The rotor shaft may in particular be coupled by means of a coupling to a motor, which is fastened to the centrifuge housing, preferably to the lid of the centrifuge housing, as a drive.
Further advantages and refinements of a centrifuge according to the invention and of a centrifuge rotor according to the invention may be gathered from the following description of an exemplary embodiment which is shown schematically in the drawing.
Further, these and other objects, aspects, features, developments and advantages of the invention of this application will become apparent to those skilled in the art upon a reading of the Detailed Description of Embodiments set forth below taken together with the drawings which will be described in the next section.

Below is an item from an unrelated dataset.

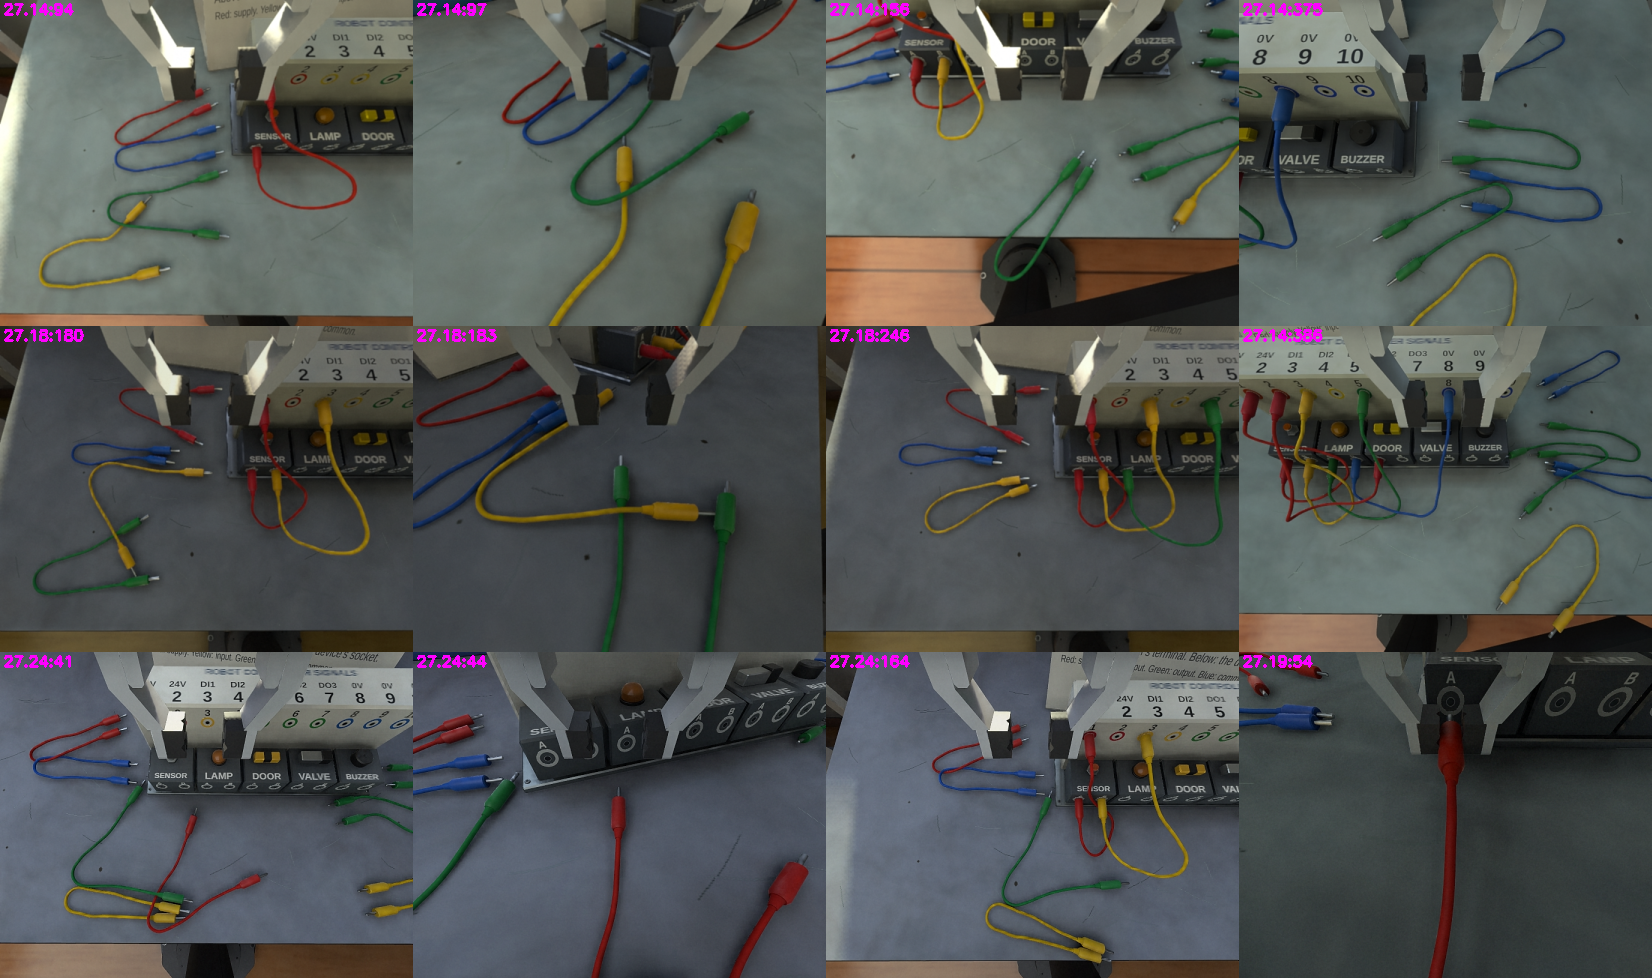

The invention may take physical form in certain parts and arrangement of parts, a preferred embodiment of which will be described in detail and illustrated in the accompanying drawings which form a part hereof and wherein:
Referring now to the drawings wherein the showings are for the purpose of illustrating preferred and alternative embodiments of the invention only and not for the purpose of limiting same, in the figures, the reference numeral 50 denotes, overall, a centrifuge according to the invention for separating solid matter or solid matter particles from a liquid such as, in particular, a lubricating oil liquid which can be supplied to the centrifuge 50 via an inlet bore 1 in the pedestal part of a centrifuge housing 2. The liquid to be separated flows from the inlet bore 1 into a duct 12 which is formed by the cavity of a rotor shaft 11, which is formed in the lower region as a hollow shaft, of a centrifuge rotor which is denoted overall in the figures by the reference numeral 10. The rotor shaft 11 extends approximately over the entire height of the centrifuge housing 2 and, here, is arranged substantially on the central axis M of the centrifuge housing 2 which is of cylindrical design overall, which central axis M simultaneously forms the rotational axis of the centrifuge rotor 10. The centrifuge rotor 10 is mounted on the centrifuge housing 2 by means of a lower rotary bearing 3, which is formed here by a ball bearing and which bears with its fixed bearing shell against the pedestal part of the centrifuge housing 2, and by means of an upper rotary bearing 4, which is again formed by a ball bearing and which rotatably supports an upper bearing section of the rotor shaft 11 with respect to a lid 5 for closing off the centrifuge housing 2. The lid 5 is fastened to the cylindrical centrifuge housing 2 by means of a plurality of lid screws 6 and surrounds a housing chamber 7 in which the centrifuge rotor 10 is arranged. During separation operation, during the rotation of the centrifuge rotor 10, substantially only the lower rotary bearing 3, which is rotationally fixedly supported on the drum lower part 21 which is fastened to the rotor shaft 11, and the upper rotary bearing 4 which is arranged in the lid part 5, are loaded, with both rotary bearings 3, 4 being composed here of ball bearings.
The upper rotor shaft end 13 of the rotor shaft 11 is coupled by means of a motor coupling 8 to a motor 9, which is flange-mounted on a lid flange of the lid 5 by means of a plurality of fastening screws and which is only schematically illustrated here. The drive output shaft of the motor 9, which may for example be a hydraulic motor or an electric motor, and the shaft end 13 of the rotor shaft 11 are rotationally fixedly connected to one another by means of the motor coupling 8, which may be of rigid or flexible design. The rotational speed of the centrifuge rotor 10 is directly dependent on the rotational speed of the drive output shaft of the motor 9 and may correspondingly be freely selected and set as desired.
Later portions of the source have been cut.